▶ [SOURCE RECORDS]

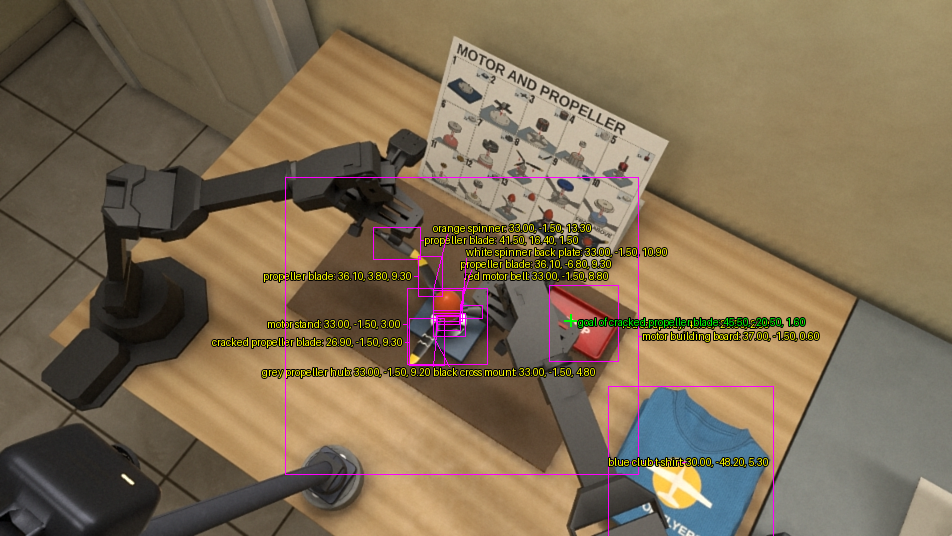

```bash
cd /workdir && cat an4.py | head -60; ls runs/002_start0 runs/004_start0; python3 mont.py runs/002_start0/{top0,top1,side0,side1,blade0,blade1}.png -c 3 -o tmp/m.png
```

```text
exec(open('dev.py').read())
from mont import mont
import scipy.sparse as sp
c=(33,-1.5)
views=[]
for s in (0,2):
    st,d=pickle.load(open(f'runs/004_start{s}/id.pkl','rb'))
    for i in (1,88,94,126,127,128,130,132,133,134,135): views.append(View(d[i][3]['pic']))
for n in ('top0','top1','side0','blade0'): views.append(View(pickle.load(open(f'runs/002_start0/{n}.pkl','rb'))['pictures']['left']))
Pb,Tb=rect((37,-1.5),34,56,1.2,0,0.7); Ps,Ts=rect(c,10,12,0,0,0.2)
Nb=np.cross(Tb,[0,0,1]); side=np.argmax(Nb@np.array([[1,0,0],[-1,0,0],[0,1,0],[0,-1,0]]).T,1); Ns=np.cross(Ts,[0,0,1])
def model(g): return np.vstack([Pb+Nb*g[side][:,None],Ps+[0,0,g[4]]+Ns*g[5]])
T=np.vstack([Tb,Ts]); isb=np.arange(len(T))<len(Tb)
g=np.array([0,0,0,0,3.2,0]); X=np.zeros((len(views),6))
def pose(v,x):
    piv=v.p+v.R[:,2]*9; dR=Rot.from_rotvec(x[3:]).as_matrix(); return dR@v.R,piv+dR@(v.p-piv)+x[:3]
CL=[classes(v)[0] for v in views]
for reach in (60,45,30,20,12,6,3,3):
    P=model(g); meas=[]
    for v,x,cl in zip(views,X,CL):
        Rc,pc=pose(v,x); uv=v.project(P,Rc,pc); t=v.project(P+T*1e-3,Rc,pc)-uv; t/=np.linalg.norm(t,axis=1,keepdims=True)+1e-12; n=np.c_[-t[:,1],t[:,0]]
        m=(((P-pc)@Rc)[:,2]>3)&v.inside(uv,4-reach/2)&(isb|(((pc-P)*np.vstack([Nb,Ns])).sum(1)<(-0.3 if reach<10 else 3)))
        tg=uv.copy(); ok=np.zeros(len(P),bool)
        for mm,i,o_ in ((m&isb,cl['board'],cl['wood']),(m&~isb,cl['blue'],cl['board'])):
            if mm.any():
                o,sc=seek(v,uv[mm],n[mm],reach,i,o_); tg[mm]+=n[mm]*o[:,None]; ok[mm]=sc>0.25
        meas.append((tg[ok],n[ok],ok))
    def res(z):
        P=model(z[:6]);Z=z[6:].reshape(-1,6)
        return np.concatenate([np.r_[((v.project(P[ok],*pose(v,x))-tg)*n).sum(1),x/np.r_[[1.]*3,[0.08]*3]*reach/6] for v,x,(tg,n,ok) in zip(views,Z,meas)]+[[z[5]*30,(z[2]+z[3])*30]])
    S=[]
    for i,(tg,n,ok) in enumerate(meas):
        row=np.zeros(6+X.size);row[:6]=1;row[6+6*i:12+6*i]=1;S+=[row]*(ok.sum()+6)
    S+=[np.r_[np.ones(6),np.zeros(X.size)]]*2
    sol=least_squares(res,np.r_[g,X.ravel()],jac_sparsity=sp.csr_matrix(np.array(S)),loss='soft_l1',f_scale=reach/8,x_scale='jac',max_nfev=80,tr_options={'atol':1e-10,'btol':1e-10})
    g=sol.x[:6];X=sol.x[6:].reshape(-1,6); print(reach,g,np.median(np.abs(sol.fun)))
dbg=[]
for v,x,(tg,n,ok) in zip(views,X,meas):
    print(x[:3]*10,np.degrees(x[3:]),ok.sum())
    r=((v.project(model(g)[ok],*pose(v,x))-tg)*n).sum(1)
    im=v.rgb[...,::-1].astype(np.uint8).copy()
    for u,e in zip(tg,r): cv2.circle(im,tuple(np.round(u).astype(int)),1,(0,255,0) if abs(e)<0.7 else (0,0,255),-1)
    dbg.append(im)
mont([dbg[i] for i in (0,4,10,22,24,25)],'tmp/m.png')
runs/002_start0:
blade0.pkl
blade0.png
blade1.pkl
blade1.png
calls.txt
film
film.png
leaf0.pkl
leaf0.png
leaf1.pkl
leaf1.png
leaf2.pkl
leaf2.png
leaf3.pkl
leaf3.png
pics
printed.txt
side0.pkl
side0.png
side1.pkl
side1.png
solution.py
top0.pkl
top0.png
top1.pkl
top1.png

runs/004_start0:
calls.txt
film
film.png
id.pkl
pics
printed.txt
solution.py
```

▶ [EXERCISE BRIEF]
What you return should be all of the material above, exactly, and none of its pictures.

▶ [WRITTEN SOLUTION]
```bash
cd /workdir && cat an4.py | head -60; ls runs/002_start0 runs/004_start0; python3 mont.py runs/002_start0/{top0,top1,side0,side1,blade0,blade1}.png -c 3 -o tmp/m.png
```

```text
exec(open('dev.py').read())
from mont import mont
import scipy.sparse as sp
c=(33,-1.5)
views=[]
for s in (0,2):
    st,d=pickle.load(open(f'runs/004_start{s}/id.pkl','rb'))
    for i in (1,88,94,126,127,128,130,132,133,134,135): views.append(View(d[i][3]['pic']))
for n in ('top0','top1','side0','blade0'): views.append(View(pickle.load(open(f'runs/002_start0/{n}.pkl','rb'))['pictures']['left']))
Pb,Tb=rect((37,-1.5),34,56,1.2,0,0.7); Ps,Ts=rect(c,10,12,0,0,0.2)
Nb=np.cross(Tb,[0,0,1]); side=np.argmax(Nb@np.array([[1,0,0],[-1,0,0],[0,1,0],[0,-1,0]]).T,1); Ns=np.cross(Ts,[0,0,1])
def model(g): return np.vstack([Pb+Nb*g[side][:,None],Ps+[0,0,g[4]]+Ns*g[5]])
T=np.vstack([Tb,Ts]); isb=np.arange(len(T))<len(Tb)
g=np.array([0,0,0,0,3.2,0]); X=np.zeros((len(views),6))
def pose(v,x):
    piv=v.p+v.R[:,2]*9; dR=Rot.from_rotvec(x[3:]).as_matrix(); return dR@v.R,piv+dR@(v.p-piv)+x[:3]
CL=[classes(v)[0] for v in views]
for reach in (60,45,30,20,12,6,3,3):
    P=model(g); meas=[]
    for v,x,cl in zip(views,X,CL):
        Rc,pc=pose(v,x); uv=v.project(P,Rc,pc); t=v.project(P+T*1e-3,Rc,pc)-uv; t/=np.linalg.norm(t,axis=1,keepdims=True)+1e-12; n=np.c_[-t[:,1],t[:,0]]
        m=(((P-pc)@Rc)[:,2]>3)&v.inside(uv,4-reach/2)&(isb|(((pc-P)*np.vstack([Nb,Ns])).sum(1)<(-0.3 if reach<10 else 3)))
        tg=uv.copy(); ok=np.zeros(len(P),bool)
        for mm,i,o_ in ((m&isb,cl['board'],cl['wood']),(m&~isb,cl['blue'],cl['board'])):
            if mm.any():
                o,sc=seek(v,uv[mm],n[mm],reach,i,o_); tg[mm]+=n[mm]*o[:,None]; ok[mm]=sc>0.25
        meas.append((tg[ok],n[ok],ok))
    def res(z):
        P=model(z[:6]);Z=z[6:].reshape(-1,6)
        return np.concatenate([np.r_[((v.project(P[ok],*pose(v,x))-tg)*n).sum(1),x/np.r_[[1.]*3,[0.08]*3]*reach/6] for v,x,(tg,n,ok) in zip(views,Z,meas)]+[[z[5]*30,(z[2]+z[3])*30]])
    S=[]
    for i,(tg,n,ok) in enumerate(meas):
        row=np.zeros(6+X.size);row[:6]=1;row[6+6*i:12+6*i]=1;S+=[row]*(ok.sum()+6)
    S+=[np.r_[np.ones(6),np.zeros(X.size)]]*2
    sol=least_squares(res,np.r_[g,X.ravel()],jac_sparsity=sp.csr_matrix(np.array(S)),loss='soft_l1',f_scale=reach/8,x_scale='jac',max_nfev=80,tr_options={'atol':1e-10,'btol':1e-10})
    g=sol.x[:6];X=sol.x[6:].reshape(-1,6); print(reach,g,np.median(np.abs(sol.fun)))
dbg=[]
for v,x,(tg,n,ok) in zip(views,X,meas):
    print(x[:3]*10,np.degrees(x[3:]),ok.sum())
    r=((v.project(model(g)[ok],*pose(v,x))-tg)*n).sum(1)
    im=v.rgb[...,::-1].astype(np.uint8).copy()
    for u,e in zip(tg,r): cv2.circle(im,tuple(np.round(u).astype(int)),1,(0,255,0) if abs(e)<0.7 else (0,0,255),-1)
    dbg.append(im)
mont([dbg[i] for i in (0,4,10,22,24,25)],'tmp/m.png')
runs/002_start0:
blade0.pkl
blade0.png
blade1.pkl
blade1.png
calls.txt
film
film.png
leaf0.pkl
leaf0.png
leaf1.pkl
leaf1.png
leaf2.pkl
leaf2.png
leaf3.pkl
leaf3.png
pics
printed.txt
side0.pkl
side0.png
side1.pkl
side1.png
solution.py
top0.pkl
top0.png
top1.pkl
top1.png

runs/004_start0:
calls.txt
film
film.png
id.pkl
pics
printed.txt
solution.py
```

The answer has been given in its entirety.